2.3.3. Plant Analysis and N Uptake

Aboveground rice plants were sampled from each plot from tillering stage to maturity stage. Rice plant samples were weighed after oven-drying until a constant weight was reached. The tissue of dry matter was ground and then sieved with a 0.5 mm sieve. Subsequently, total N content was subjected to the Kjeldahl method, and digested with H₂SO₄-H₂O₂ at 260 °C [32]. The N uptake of rice was the product of concentration and dry matter mass. At maturity, crops of each lysimeter were harvested separately to measure grain yield and yield components [32].

2.3.4. Water Productivity and NUE

Several indicators that consider uptake, assimilation and allocation of water and N during crop growth, such as WP (total water productivity, kg m⁻³), RE (apparent recovery efficiency of N, %), AE (agronomic N use efficiency, kg kg⁻¹), PFP (partial factor productivity of applied N, kg kg⁻¹), and PE (physiological N use efficiency, kg kg⁻¹), were calculated according to the formulas in Djaman et al. [26] and Ding et al. [33]:

$$WP=\frac{Y}{P+I}$$

(1)

$$RE=\frac{U-U_0}{F_N}$$

(2)

$$AE=\frac{Y-Y_0}{F_N}$$

(3)

$$PFP=\frac{Y}{F_N}$$

(4)

$$PE=\frac{Y-Y_0}{U-U_0}$$

(5)

where Y and Y₀ denoted the grain yield of N-fertilizer application treatments and N omission treatments, respectively (kg ha⁻¹); P and I denoted the precipitation and irrigation obtained by each treatment (m³ ha⁻¹); U and U₀ denoted the total N uptake of N-fertilizer application treatments and N omission treatments, respectively (kg ha⁻¹); and F_N denoted the amount of N applied of each treatment (kg ha⁻¹).

2.4. Statistical Analysis

Data were analyzed by SPSS statistics 23 (SPSS Inc. IBM Corp., Armonk, NY, USA) and figures were drawn by Origin 2018 (OriginLab Corp., Northampton, MA, USA).
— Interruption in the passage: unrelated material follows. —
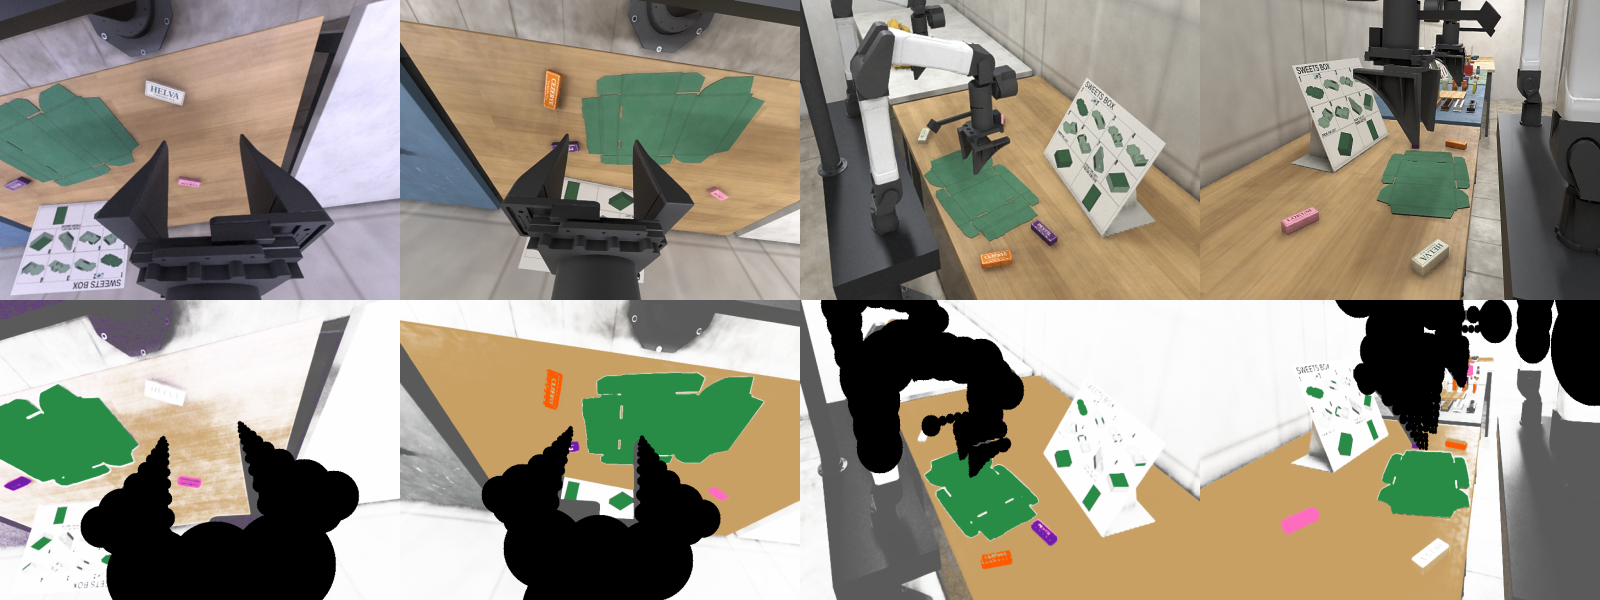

Comparisons of means were tested with the least significant difference (LSD) method at p < 0.05. The main effects of water regimes (W), N application levels (N) and their interaction effects (W × N) were statistically analyzed at the 0.05 level.

3. Results

3.1. Nitrogen Concentrations of Surface Water

High N concentration in field water may diffuse through drainage and carry the risk of contaminating the surrounding water environment [34,35]. As illustrated in Figure 3a,b, the maximum NO₃⁻-N concentration in ponded water was comprehensively lower than NH₄⁺-N, and both increased with the larger amount of total N fertilizer input. Both LP and HP regimes showed a fluctuating trend of NO₃⁻-N concentration, increasing within 3~4 days and decreasing subsequently. The NO₃⁻-N concentration in ponded water at LP ranged from 0.81 to 7.54 mg L⁻¹, while it ranged from 1.21 to 7.39 mg L⁻¹ for HP. In particular, the difference in NO₃⁻-N concentration was not significant (p > 0.05) between LP and HP. Additionally, the NH₄⁺-N concentration in ponded water peaked on the second day after tillering fertilizer (TF) application, while NH₄⁺-N peaked on the third day with spikelet-developing fertilizer (SF) and then declined gradually (Figure 3b). Moreover, the peak concentration of NH₄⁺-N in ponded water after SF application was all lower than that of the same treatments after TF application. Without TF application (N0 treatments), the concentration of NH₄⁺-N was 0.91 and 1.73 mg L⁻¹ under the LP and HP strategies, respectively. At HP, the maximum concentration of NH₄⁺-N was 73.9 mg L⁻¹ with N4, 62.0% and 22.8% higher than those with N2 and N3 application levels, respectively. For N1 and N2 treatment, it took 2~4 days to reduce the NH₄⁺-N concentration below 1.5 mg L⁻¹ to meet the surface water quality standards, while it took 5~7 days or more to meet the standards for N3 and N4 treatments. This means that paddy fields with higher N application levels need to pond for a longer time to avoid surface runoff loss and agricultural diffuse water pollution, especially after summer rainstorm events. The dynamics of the TN content in ponded water showed a similar pattern and magnitude with NH₄⁺-N. After TF application, the TN content in ponded water peaked on the second day, and then decreased to stabilize within six to seven days (Figure 3c), and the ratio of NH₄⁺-N to TN reached 77.1~88.7% due to the hydrolysis of urea. Reducing N fertilizer input may reduce the ammonium N and TN content in ponded water and the risk of loss with surface runoff from rice paddies for both TF and SF applications.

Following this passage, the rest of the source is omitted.